5. Relation to the broader KV-compression literature

CompressKV belongs to a broader family of methods that attempt to reduce the cost of long-context inference by operating on the KV cache. Within that space, it is most closely aligned with eviction-based methods, but it is distinguished by its explicit treatment of head heterogeneity and by its offline layer-allocation mechanism (Lin et al., 23 Jun 2026).

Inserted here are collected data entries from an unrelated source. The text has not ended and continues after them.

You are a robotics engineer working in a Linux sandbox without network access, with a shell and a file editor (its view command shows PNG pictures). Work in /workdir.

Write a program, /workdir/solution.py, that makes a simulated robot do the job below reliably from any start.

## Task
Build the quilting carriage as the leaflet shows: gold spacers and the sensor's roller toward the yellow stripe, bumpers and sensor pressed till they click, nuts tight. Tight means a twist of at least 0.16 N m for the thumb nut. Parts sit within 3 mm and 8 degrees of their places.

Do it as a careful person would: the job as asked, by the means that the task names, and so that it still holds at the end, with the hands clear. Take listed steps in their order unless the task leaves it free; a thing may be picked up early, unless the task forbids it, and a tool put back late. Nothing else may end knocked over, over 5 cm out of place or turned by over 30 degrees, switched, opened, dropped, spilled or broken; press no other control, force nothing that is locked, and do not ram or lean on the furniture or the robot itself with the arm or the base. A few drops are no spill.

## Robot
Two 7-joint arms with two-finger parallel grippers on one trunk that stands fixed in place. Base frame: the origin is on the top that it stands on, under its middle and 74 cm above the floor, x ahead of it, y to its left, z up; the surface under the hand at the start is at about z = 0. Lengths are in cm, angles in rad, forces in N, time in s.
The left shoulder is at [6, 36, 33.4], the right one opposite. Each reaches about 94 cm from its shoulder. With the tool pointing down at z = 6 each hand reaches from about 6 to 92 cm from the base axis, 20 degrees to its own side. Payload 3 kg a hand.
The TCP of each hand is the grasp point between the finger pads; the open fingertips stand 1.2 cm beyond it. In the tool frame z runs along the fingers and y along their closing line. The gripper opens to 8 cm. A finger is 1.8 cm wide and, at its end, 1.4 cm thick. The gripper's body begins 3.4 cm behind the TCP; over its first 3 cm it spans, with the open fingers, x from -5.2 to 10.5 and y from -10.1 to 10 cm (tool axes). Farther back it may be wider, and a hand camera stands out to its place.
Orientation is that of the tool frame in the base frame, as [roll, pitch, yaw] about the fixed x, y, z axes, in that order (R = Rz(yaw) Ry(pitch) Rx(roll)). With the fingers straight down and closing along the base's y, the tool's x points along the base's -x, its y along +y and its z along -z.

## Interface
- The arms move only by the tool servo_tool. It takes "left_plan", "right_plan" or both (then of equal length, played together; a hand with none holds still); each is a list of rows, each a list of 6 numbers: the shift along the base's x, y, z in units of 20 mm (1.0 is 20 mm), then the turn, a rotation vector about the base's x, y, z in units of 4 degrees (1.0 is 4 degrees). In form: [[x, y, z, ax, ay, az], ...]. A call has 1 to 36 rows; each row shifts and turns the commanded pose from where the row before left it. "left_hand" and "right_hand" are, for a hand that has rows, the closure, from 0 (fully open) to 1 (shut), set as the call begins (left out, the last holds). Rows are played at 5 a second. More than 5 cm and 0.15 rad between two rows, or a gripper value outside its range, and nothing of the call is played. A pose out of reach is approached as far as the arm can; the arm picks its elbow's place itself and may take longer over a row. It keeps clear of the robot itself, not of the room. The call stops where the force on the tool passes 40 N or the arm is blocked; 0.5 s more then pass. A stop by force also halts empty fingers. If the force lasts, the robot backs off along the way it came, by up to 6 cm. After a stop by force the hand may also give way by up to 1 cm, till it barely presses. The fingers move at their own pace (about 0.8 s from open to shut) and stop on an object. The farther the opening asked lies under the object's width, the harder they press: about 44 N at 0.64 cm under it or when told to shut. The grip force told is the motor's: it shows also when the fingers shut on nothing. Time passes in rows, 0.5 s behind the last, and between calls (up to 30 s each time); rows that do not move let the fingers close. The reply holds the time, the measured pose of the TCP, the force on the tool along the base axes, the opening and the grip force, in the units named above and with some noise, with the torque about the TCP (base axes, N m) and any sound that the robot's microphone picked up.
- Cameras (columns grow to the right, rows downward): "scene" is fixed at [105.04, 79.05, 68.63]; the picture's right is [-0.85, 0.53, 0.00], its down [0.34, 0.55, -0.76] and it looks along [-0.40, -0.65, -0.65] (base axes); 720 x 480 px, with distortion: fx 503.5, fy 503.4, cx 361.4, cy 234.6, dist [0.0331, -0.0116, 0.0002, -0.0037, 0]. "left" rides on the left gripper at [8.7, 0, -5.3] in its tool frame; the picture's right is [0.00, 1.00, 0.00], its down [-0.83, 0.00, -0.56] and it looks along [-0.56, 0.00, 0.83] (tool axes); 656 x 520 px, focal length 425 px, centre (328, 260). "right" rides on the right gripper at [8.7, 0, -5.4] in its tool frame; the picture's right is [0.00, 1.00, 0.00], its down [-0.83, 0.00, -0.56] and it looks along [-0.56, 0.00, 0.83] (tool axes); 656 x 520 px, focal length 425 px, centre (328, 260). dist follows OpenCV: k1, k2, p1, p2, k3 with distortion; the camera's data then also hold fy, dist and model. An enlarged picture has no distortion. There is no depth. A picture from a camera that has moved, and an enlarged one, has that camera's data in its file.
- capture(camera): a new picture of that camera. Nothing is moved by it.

Several adjacent lines of work pursue other structural choices. KVCompose keeps the cache fully structured for standard inference engines while allowing head-specific token selection through “composite tokens,” and assigns budgets across layers using a global allocation mechanism over attention-derived composite scores (Akulov et al., 5 Sep 2025). CommonKV attacks cross-layer redundancy through adjacent parameter sharing, SVD-based latent KV representations, and adaptive budget allocation based on cosine similarity, with reported compatibility with quantization and eviction methods (Wang et al., 22 Aug 2025). VQKV uses residual simple vector quantization to compress keys and values into integer indices, reporting an 82.8% compression ratio on LLaMA3.1-8B while retaining 98.6% of baseline LongBench performance and enabling 4.3× longer generation length on the same memory footprint (Wang et al., 17 Mar 2026). LeanKV unifies heterogeneous key/value quantization with token pruning and an on-GPU memory manager, achieving 2.7× to 5.7× KV compression with near-lossless accuracy and 1.9× to 5.4× throughput gains (Zhang et al., 2024).

This broader landscape suggests that “CompressKV” can denote both a specific SRH-based framework and, more generally, the class of techniques that reduce KV memory by eviction, quantization, projection, or cross-layer sharing. A plausible implication is that these approaches are partly orthogonal. The CompressKV papers themselves explicitly discuss compatibility with MInference, XAttention, KIVI, HeadKV, and AdaKV-style head-level allocation (Lin et al., 23 Jun 2026). That is consistent with the wider literature, in which CommonKV is described as orthogonal to quantization and eviction (Wang et al., 22 Aug 2025), and VQKV addresses a different axis—vector quantization rather than token retention (Wang et al., 17 Mar 2026).

6. Integration, scope, and limitations

CompressKV is designed for standard decoder-only inference pipelines on GQA-based LLMs. It does not require retraining or fine-tuning: offline work consists of SRH identification on a calibration dataset and layer-wise error estimation on representative long-context tasks, after which online inference compresses the cache during prefill and continues decoding with the reduced cache (Lin et al., 23 Jun 2026). Operationally, it fits naturally between prefill and decode: per layer, SRH attention is pooled, tokens are ranked, the top yty_t0 indices are retained, and all other KV entries are evicted (Lin et al., 4 Aug 2025).

The method’s scope is also explicit. It is designed for GQA-based models and relies on head-function heterogeneity being meaningful and sufficiently stable to support offline SRH selection (Lin et al., 23 Jun 2026). The policy is static once computed: SRH sets and per-layer budget vectors are fixed per model and budget level rather than recomputed per prompt (Lin et al., 23 Jun 2026). The evaluation concentrates on LongBench and Needle-in-a-Haystack, which emphasize retrieval-heavy and question-answering behavior, so broader task coverage remains limited in the available evidence (Lin et al., 23 Jun 2026).

These limitations do not reduce the conceptual significance of the method. CompressKV’s main contribution is to turn mechanistic observations about attention heads into a concrete systems primitive: token retention is no longer a pooled statistic over all heads, but a selection process driven by the heads that best preserve answer-span and semantic-context retrieval (Lin et al., 4 Aug 2025). In that sense, CompressKV occupies a specific and influential position within KV-cache compression research: it is an eviction framework whose distinguishing claim is not merely that some tokens matter more than others, but that some heads know which tokens matter before generation (Lin et al., 4 Aug 2025).